Former General-Secretary of the party and KDPI leadership member Khalid Azizi, told NRT TV on Sunday that the party had held talks with the Iranian authorities several times.
“We have never remained silent over the incidents in Iran and eastern Kurdistan,” Azizi added, referring to the Kurdish areas in Iran.
Regarding the protests, Azizi said the protests that are related to daily issues were a “good excuse” for the people to take to the streets.
“The people need to ask why they increase the fuel price while Iran spends billions of dollars in other countries for its specific interests,” he noted.
Iranians took to the streets over the last three days to voice their opposition to a decision to increase the price of gasoline.

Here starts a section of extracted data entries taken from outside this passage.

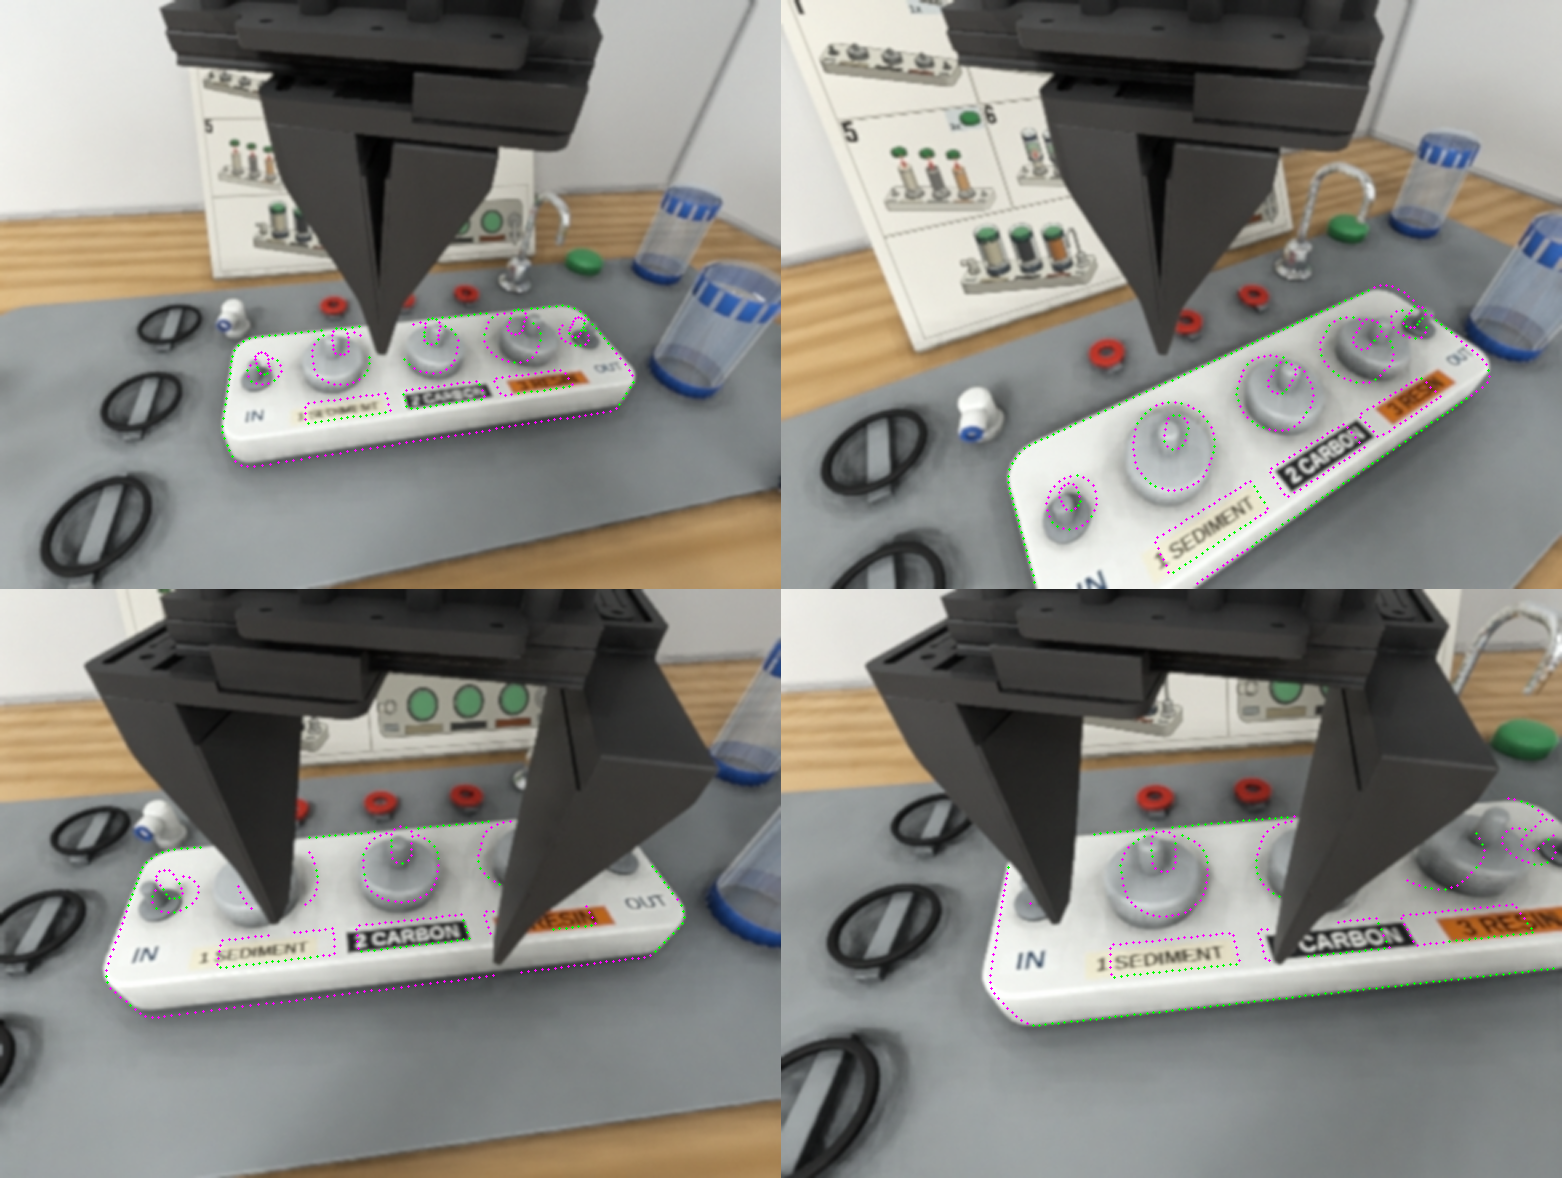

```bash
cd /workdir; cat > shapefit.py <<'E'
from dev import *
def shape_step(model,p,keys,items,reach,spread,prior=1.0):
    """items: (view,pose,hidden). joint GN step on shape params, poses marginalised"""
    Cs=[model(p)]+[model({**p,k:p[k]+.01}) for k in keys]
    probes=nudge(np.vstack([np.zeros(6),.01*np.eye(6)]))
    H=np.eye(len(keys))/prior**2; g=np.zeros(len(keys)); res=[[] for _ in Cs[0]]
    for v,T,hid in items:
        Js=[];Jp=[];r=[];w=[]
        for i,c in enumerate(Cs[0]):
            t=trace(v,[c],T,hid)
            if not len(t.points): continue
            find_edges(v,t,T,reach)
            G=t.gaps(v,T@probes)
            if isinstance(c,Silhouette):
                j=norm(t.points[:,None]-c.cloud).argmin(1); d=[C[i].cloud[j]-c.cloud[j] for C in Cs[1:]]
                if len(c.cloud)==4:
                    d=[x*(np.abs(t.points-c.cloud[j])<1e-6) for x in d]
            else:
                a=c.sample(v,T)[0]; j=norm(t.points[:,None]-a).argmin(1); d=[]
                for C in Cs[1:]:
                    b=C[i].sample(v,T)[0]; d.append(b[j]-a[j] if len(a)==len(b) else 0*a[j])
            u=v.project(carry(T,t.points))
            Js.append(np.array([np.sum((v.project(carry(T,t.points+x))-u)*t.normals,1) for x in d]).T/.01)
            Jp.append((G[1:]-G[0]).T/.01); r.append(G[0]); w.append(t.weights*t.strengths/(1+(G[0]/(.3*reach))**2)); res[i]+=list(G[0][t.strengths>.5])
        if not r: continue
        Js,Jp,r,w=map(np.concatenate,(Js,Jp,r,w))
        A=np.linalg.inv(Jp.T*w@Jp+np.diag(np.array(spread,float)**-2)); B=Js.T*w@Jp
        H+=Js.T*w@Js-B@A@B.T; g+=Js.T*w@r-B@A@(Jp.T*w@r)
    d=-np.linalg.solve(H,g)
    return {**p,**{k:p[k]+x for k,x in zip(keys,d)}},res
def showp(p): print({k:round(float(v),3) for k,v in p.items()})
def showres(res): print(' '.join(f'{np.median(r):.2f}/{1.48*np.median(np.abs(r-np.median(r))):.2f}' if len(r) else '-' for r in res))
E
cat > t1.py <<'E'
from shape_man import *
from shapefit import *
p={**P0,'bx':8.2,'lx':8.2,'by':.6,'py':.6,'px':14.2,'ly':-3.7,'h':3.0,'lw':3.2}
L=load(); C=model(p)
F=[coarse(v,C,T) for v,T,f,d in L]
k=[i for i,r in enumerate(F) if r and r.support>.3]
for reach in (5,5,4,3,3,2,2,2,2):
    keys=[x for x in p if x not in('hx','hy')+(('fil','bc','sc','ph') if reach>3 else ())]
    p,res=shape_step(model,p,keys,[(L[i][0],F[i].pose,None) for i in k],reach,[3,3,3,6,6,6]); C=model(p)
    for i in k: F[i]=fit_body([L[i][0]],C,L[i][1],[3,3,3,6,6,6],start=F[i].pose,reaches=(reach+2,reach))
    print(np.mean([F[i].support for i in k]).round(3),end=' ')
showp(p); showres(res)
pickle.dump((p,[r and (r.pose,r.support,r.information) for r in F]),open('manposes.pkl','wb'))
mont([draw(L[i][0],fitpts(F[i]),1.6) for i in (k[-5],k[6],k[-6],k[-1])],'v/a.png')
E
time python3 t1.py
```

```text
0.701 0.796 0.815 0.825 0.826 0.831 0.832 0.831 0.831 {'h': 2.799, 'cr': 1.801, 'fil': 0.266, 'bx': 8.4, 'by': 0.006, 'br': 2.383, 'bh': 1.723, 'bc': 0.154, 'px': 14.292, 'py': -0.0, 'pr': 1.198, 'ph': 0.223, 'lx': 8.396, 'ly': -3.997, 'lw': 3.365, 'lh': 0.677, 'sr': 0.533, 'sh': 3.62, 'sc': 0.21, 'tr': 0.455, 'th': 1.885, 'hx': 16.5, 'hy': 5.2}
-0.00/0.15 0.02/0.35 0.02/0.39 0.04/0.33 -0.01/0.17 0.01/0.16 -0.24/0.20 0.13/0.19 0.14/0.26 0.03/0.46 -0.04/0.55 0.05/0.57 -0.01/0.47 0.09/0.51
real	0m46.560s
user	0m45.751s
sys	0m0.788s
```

Demonstrations took place in around 40 cities.
Hengaw Organization, which monitors human rights abuses in the Iranian Kurdistan, said on Sunday that nearly 30 protesters had been killed and 147 others had been wounded during the protests in Iranian Kurdistan (Rojhelat), the Kurdish areas of Iran.
There is no official figure of the casualties, however.
As many as forty people were also detained in the city of Yazd in the central part of the country after clashes erupted between protesters and police during the demonstrations, according to the semi-official ISNA news agency.
The authorities have also restricted internet access in Iran in attempt to crack down on the nationwide protests.
Netblocks, a website that monitors online services, said late Saturday the country was in the grip of an internet shutdown.
Ever since its emergence in 1979 the Islamic regime imposed discriminatory rules and laws against the Kurds in all social, political and economic fields.
Iran’s Kurdish minority live mainly in the west and north-west of the country. They experience discrimination in the enjoyment of their religious, economic and cultural rights.
Parents are banned from registering their babies with certain Kurdish names, and religious minorities that are mainly or partially Kurdish are targeted by measures designed to stigmatize and isolate them.
Kurds are also discriminated against in their access to employment, adequate housing and political rights, and so suffer entrenched poverty, which has further marginalized them.
Kurdish human rights defenders, community activists, and journalists often face arbitrary arrest and prosecution. Others – including some political activists – suffer torture, grossly unfair trials before Revolutionary Courts and, in some cases, the death penalty.
Kurdish armed nationalist groups including PJAK have been carrying out attacks against Iranian forces in the Kurdistan Province of Iran (Eastern Kurdistan) and other Kurdish-inhabited areas.
Since 2004 the PJAK (Partiya Jiyana Azad a Kurdistane) took up arms to establish a semi-autonomous Kurdish regional entities or Kurdish federal states in Iran, similar to the Kurdistan Regional Government (KRG) in Iraq. The PJAK has more than 3,000 armed militiamen, half the members of PJAK are women.
Estimate to over 12 million Kurds live in Iranian Kurdistan (Rojhelat).